The closest to vibecoding in the 90's was to open Borland's Turbo C help in any page, copy and paste the example and modify it until you understand it or until it did what you wanted.
You know, that's exactly how I learned to program.
I started up QBasic knowing nothing other than that it seemed like a thing for programming computers and programming seemed like a cool thing to do.
I typed in random words, and eventually I typed "screen". When I pushed enter, QBasic capitalized it, so it seemed important. I hit F1 and read the help. It made no sense, but the example ran and had other capitalized words so I could repeat the process.
Eventually I started making really terrible text-based Final Fantasy knock-offs.
Wow, that’s exactly my memory.

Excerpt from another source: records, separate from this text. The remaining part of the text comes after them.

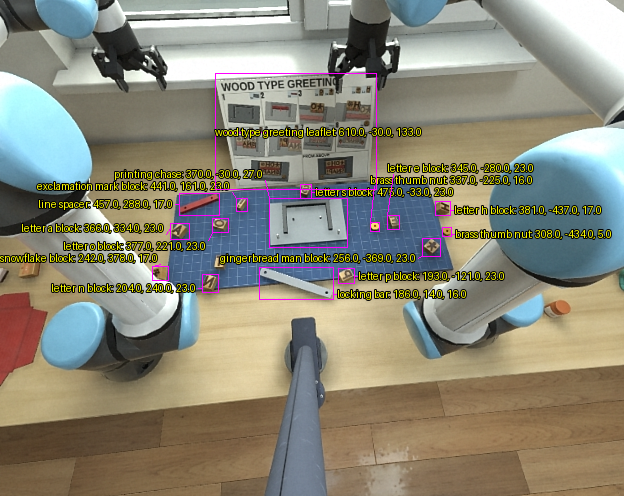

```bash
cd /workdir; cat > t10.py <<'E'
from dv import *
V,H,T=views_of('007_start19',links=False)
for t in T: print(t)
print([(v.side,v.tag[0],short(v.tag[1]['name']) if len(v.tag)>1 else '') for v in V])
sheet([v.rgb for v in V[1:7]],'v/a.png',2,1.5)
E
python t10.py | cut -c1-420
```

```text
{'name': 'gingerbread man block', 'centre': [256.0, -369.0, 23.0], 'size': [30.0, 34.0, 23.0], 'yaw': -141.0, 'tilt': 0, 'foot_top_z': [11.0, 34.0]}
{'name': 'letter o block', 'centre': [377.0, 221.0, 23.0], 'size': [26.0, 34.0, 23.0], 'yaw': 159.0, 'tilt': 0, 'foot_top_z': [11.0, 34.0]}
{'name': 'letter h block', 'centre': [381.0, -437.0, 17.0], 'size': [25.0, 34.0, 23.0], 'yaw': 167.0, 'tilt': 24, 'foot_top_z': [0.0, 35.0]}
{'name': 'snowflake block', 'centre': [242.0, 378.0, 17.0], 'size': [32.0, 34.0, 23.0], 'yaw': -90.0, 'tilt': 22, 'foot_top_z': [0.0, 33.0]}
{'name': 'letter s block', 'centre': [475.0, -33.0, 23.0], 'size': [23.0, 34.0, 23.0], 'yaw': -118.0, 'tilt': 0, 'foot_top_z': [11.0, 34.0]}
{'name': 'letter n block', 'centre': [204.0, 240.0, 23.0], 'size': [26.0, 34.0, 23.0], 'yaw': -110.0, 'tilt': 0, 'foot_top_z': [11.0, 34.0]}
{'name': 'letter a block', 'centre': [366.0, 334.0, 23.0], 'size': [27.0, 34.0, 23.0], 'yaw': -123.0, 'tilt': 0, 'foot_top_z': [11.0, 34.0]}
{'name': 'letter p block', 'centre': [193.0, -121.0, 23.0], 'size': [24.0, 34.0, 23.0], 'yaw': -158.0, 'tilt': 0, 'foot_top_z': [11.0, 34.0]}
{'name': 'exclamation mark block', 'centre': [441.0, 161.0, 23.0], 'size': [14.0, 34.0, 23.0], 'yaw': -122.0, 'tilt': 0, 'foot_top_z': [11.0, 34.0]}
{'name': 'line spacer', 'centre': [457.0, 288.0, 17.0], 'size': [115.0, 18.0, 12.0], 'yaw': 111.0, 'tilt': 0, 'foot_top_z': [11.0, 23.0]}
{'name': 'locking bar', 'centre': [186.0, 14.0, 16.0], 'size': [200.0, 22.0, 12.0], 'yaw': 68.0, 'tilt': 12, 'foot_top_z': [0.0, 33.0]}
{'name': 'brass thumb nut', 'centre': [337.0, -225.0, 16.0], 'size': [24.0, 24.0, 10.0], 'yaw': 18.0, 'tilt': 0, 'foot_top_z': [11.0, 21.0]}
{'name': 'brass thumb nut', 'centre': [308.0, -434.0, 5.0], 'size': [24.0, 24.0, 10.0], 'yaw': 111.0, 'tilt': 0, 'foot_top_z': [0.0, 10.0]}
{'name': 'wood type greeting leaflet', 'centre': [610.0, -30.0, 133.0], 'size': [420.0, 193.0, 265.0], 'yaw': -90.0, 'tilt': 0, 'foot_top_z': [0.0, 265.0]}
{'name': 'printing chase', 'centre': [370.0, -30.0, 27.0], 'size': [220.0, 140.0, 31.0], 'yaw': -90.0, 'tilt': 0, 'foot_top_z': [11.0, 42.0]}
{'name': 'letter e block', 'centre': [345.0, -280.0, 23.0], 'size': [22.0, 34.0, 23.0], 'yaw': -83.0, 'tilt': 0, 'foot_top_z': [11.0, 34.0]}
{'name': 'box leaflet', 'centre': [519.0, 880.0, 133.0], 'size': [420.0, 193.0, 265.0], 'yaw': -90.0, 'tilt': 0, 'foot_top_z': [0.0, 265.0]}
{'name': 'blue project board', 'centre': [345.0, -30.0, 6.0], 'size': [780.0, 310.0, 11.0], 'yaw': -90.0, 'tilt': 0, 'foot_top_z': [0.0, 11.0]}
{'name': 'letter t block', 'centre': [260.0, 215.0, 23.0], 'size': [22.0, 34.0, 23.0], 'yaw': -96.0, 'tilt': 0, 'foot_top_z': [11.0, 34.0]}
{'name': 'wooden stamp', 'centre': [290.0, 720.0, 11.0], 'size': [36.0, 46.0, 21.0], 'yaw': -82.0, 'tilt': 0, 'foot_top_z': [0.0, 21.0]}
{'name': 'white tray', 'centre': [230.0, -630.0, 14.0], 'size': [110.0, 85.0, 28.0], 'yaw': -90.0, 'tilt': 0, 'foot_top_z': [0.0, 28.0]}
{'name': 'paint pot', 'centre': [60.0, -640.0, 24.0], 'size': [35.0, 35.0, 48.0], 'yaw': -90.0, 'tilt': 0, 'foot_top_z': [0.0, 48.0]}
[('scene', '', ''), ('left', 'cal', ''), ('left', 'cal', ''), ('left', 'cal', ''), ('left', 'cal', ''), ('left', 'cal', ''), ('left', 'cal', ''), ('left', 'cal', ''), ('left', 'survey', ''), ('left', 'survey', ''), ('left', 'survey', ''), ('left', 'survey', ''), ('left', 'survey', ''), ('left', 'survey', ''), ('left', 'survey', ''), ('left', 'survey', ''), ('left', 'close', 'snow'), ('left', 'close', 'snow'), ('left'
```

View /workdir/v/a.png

As far as my family was concerned I was spending day and night in front of the “blue screen”. I got as far as programming a GUI by copying windows 95 pixel by pixel, text editor, fonts, cd player, minesweeper. I wish I had the code.
The closest to vibecoding in the 10's was to keep searching Stack Overflow for questions vaguely asking similar things as what you wanted and copy-paste things until it kind of worked.
Fairly confident I've never copy-pasted much of any code from stack overflow directly. Shell commands, yes, but code? Usually i just use the answer as inspiration.
Still, you can find an awful lot of solutions there, no question
Turbo pascal help for me! The polynomial example taught me how to use pointers. Before that, I could only use static arrays up to a certain length.
Learning about heap allocation was euphoric. I kept beaming because I had unlocked infinite memory, and people around me didn't get why I was such a happy teenager.
To be fair, I already knew about memory regions from PEEK/POKEing on a commodore as a child, but it was always static and pre-populated.
Microsoft Quick Basic help was also gold.